I’m hearing these lyrics at roughly two in the morning after a long night of chipping away at writing my manuscript and never have I related or had lyrics resonate with me so much. I don’t know what my future holds and it makes me uneasy but I am optimistic it will serve me and represent who I am as a person. I have many talents: writing, creating art, graphic design, counselling and I am growing confused as to what route or avenue my life will take. What talent will shine through the most? Or will it involve a medley of my talents?

I want a variety of things for my future and have decided to keep my hopes vague in general so not to disappoint myself since the last time I banked on a future, I lost my sanity, ended up in the psych ward and now have an entire memoir’s worth of content to write about next level experiences that happened to me, all of which were not according to my plan or my original idea for the future I envisioned for myself.

I am learning to compromise in life, to compromise with expectations.
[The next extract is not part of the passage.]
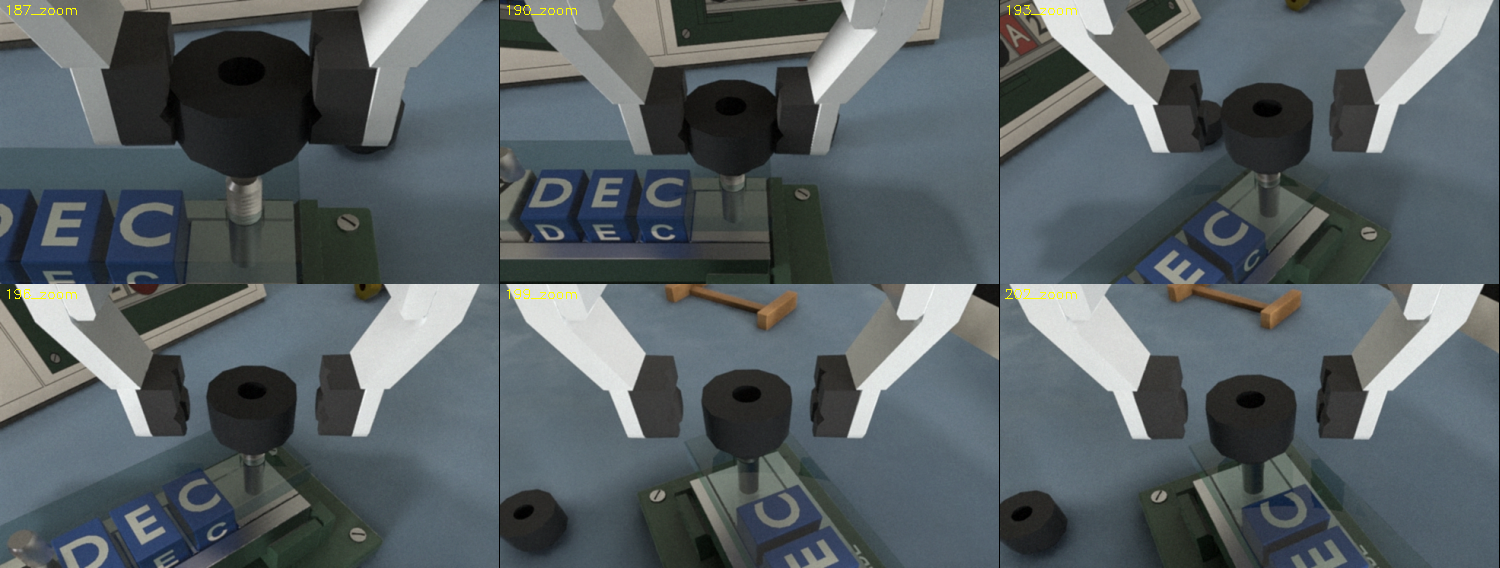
It took me nearly thirty years to figure out life will follow it’s own natural ebb and flow regardless of what you expect or think you deserve. I am optimistic, however, that what is meant for me will be for me. I do genuinely believe that and on days I lose hope, or ground, I remember this statement. It comforts me. If I am authentic with my intentions for my ideal future, I can aim and land the mark at least slightly in the ballpark of what I envisioned…I believe this.

So what does my future entail? It entails me using my natural gifts and abilities to serve myself and others, to connect and bring people together through my art, the mental health community in particular I hope. Will it be as a a graphic designer for a non-profit? As a writer who shares and publishes her story battling bipolar? As a curator who organizes events to educate on mental health awareness?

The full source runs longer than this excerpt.